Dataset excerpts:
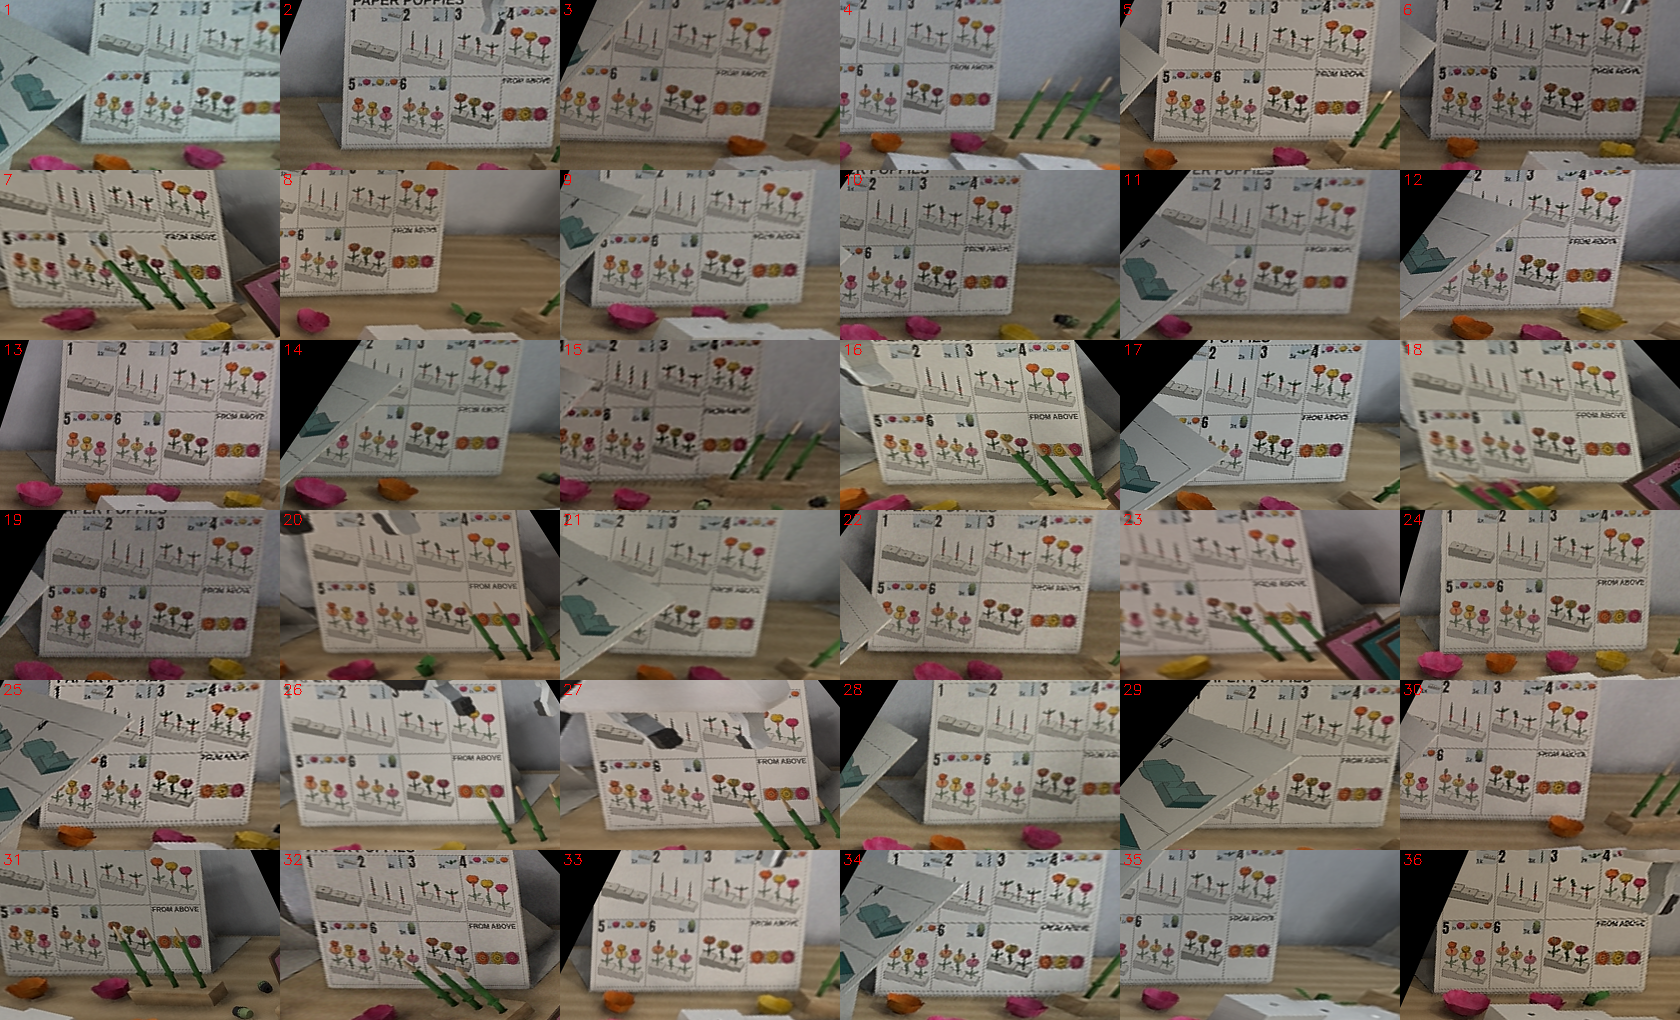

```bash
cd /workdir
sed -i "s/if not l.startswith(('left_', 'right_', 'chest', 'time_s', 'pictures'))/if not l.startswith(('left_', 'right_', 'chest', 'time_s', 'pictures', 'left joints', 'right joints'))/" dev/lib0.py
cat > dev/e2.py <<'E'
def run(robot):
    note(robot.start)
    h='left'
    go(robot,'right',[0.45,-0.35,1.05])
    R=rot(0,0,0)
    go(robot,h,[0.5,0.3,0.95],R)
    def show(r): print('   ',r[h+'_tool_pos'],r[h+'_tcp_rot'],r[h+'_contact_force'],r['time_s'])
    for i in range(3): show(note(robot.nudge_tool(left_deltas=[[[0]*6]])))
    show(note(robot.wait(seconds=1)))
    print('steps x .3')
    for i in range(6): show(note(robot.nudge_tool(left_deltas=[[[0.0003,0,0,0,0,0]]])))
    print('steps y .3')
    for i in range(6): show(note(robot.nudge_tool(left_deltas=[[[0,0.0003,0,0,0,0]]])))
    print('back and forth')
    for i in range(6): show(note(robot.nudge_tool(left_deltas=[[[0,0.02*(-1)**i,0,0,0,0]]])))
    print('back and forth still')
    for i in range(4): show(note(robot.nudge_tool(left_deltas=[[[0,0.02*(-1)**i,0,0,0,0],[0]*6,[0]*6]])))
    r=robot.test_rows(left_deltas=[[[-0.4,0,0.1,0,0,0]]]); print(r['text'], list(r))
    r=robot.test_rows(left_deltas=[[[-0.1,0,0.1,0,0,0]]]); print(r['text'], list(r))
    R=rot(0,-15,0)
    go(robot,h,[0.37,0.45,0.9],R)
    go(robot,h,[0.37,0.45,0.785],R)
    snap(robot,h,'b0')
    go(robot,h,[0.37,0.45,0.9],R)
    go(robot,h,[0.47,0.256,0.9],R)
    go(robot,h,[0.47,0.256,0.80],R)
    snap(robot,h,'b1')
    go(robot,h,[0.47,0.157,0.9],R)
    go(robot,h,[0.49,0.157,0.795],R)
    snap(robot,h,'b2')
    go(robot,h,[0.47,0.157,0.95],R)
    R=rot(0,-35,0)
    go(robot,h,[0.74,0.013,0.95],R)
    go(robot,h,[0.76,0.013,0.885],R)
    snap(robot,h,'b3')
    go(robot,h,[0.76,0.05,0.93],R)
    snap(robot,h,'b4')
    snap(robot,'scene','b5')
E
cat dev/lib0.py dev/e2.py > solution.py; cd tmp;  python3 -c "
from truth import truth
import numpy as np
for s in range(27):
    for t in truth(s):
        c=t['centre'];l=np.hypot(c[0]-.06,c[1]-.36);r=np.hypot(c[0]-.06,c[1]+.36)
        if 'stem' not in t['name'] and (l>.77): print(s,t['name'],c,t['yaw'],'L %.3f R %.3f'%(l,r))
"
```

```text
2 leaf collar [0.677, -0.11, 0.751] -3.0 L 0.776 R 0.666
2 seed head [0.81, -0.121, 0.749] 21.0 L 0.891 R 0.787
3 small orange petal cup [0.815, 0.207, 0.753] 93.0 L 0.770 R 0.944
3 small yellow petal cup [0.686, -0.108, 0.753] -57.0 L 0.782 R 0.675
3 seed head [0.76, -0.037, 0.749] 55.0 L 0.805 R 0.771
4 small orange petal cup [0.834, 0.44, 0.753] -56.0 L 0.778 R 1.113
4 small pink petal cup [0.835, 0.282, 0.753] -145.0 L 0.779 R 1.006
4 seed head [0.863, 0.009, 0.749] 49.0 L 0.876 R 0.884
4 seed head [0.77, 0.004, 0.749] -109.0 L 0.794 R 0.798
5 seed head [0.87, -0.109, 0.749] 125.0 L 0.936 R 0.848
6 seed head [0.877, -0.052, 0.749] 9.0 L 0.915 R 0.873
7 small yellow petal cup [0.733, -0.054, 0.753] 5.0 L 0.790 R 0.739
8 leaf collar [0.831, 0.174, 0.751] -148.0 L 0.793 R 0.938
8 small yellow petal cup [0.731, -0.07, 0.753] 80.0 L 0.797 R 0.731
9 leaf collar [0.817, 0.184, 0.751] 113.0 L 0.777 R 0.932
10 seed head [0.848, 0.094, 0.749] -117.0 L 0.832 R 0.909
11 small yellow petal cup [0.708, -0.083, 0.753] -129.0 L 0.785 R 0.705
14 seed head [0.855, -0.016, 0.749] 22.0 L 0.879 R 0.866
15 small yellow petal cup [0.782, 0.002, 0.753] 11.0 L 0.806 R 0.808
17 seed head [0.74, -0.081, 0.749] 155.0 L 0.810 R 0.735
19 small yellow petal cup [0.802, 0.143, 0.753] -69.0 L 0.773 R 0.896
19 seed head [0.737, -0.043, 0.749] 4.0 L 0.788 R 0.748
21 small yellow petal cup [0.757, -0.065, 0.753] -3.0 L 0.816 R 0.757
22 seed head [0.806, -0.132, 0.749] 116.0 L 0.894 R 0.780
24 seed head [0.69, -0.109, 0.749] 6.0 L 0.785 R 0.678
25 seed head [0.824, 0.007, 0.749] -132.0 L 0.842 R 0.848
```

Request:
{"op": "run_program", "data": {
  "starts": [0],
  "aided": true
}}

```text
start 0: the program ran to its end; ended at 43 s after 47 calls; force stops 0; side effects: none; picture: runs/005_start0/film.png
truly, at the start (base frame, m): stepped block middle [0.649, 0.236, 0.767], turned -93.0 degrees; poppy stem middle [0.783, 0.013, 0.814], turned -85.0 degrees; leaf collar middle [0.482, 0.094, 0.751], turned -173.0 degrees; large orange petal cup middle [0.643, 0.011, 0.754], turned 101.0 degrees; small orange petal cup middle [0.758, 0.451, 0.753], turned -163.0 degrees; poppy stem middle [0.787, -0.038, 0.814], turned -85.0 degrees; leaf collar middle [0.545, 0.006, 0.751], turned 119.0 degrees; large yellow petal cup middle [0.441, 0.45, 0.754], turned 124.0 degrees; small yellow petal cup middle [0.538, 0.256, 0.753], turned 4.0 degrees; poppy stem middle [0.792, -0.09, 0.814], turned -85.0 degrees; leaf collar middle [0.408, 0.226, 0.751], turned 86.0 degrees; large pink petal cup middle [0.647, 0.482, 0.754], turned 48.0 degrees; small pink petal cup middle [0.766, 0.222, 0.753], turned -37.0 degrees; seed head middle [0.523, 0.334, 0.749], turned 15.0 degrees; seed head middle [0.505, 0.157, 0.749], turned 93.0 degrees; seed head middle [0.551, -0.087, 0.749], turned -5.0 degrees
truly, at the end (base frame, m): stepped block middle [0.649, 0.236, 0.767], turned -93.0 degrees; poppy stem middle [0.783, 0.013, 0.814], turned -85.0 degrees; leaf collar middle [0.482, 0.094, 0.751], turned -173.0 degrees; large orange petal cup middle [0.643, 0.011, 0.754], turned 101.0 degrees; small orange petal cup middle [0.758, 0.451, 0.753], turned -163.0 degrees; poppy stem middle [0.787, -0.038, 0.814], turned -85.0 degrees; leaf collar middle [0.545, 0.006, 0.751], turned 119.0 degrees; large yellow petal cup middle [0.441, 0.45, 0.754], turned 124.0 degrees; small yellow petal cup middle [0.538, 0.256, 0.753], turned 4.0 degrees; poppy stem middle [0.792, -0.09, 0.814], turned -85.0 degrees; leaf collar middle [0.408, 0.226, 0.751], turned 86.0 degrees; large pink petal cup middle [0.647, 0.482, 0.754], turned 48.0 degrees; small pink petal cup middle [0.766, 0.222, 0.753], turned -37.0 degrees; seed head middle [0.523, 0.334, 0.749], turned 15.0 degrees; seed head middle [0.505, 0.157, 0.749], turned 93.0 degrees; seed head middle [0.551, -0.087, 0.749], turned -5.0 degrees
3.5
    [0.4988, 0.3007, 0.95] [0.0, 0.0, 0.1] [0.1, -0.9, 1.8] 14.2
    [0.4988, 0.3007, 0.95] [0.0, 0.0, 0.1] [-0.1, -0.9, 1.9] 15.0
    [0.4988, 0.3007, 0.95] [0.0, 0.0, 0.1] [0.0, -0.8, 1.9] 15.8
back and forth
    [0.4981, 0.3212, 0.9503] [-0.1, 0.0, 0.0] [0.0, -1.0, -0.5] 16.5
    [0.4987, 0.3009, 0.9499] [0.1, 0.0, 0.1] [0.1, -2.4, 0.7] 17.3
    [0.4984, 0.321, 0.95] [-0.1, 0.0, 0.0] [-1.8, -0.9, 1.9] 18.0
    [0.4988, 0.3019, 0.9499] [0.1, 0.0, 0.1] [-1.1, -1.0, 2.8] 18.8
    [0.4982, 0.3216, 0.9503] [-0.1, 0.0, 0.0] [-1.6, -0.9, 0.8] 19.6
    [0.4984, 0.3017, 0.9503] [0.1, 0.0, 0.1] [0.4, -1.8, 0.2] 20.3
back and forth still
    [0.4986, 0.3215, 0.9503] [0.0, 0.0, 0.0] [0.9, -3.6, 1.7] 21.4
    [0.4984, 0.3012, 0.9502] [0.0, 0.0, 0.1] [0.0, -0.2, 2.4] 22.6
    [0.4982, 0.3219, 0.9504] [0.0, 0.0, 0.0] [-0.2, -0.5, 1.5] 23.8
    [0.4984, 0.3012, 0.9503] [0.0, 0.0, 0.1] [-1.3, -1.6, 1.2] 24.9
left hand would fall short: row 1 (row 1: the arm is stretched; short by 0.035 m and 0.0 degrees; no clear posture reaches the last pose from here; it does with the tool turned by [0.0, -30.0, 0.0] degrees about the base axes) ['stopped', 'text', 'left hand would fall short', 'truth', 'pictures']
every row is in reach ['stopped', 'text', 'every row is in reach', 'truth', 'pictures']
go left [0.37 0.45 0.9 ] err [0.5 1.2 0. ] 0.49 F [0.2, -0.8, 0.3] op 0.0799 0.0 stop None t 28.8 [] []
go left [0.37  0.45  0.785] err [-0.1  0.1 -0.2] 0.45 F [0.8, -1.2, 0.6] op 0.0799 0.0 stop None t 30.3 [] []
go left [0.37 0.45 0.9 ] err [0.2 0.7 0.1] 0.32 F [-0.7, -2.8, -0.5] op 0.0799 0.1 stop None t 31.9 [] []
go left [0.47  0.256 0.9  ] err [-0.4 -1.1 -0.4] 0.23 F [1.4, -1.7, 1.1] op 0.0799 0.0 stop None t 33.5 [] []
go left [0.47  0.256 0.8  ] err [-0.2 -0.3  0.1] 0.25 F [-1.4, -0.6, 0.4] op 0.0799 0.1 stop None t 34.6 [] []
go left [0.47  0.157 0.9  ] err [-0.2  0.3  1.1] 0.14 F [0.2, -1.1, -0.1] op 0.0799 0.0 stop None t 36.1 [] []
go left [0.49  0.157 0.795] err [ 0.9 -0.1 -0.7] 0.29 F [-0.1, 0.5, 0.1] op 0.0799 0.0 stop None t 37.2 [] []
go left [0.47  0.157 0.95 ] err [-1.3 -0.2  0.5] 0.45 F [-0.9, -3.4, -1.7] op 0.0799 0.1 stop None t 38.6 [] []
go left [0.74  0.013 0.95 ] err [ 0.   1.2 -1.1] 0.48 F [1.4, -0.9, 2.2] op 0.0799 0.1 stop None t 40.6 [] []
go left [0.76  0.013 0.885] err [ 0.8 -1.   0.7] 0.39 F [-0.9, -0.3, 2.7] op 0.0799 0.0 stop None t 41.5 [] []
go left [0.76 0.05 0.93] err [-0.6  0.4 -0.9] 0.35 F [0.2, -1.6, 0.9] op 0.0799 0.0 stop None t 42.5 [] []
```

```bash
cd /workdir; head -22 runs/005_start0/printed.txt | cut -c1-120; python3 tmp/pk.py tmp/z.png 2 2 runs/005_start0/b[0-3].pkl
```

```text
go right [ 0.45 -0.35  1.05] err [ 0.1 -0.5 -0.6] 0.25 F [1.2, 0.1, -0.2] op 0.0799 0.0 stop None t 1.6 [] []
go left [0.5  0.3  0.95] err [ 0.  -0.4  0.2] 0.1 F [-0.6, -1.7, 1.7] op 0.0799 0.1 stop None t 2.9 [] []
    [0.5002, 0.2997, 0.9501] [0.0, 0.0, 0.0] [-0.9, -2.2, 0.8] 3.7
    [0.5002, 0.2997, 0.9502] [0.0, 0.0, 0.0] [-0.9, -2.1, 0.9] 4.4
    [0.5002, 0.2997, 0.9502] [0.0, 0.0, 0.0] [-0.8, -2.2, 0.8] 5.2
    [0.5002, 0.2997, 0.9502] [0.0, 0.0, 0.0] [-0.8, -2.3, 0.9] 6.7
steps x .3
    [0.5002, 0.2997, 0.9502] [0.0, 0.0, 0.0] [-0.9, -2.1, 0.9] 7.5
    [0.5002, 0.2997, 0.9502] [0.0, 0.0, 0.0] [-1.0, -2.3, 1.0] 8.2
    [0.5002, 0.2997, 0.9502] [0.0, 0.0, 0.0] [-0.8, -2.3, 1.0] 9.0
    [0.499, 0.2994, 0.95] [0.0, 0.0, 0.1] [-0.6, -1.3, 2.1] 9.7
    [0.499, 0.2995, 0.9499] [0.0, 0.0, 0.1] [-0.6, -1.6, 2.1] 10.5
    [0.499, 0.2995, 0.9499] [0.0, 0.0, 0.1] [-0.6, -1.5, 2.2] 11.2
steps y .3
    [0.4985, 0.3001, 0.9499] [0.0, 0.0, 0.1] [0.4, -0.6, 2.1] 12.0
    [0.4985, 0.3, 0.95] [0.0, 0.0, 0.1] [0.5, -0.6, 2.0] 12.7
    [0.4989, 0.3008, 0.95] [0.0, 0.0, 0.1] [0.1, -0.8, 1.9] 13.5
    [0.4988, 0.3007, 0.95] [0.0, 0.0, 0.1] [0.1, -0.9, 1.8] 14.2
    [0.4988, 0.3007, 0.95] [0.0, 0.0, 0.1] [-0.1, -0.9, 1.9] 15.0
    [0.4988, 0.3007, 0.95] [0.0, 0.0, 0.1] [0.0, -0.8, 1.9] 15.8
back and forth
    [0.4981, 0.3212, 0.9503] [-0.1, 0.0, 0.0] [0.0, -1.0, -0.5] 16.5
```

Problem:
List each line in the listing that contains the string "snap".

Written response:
    snap(robot,h,'b0')
    snap(robot,h,'b1')
    snap(robot,h,'b2')
    snap(robot,h,'b3')
    snap(robot,h,'b4')
    snap(robot,'scene','b5')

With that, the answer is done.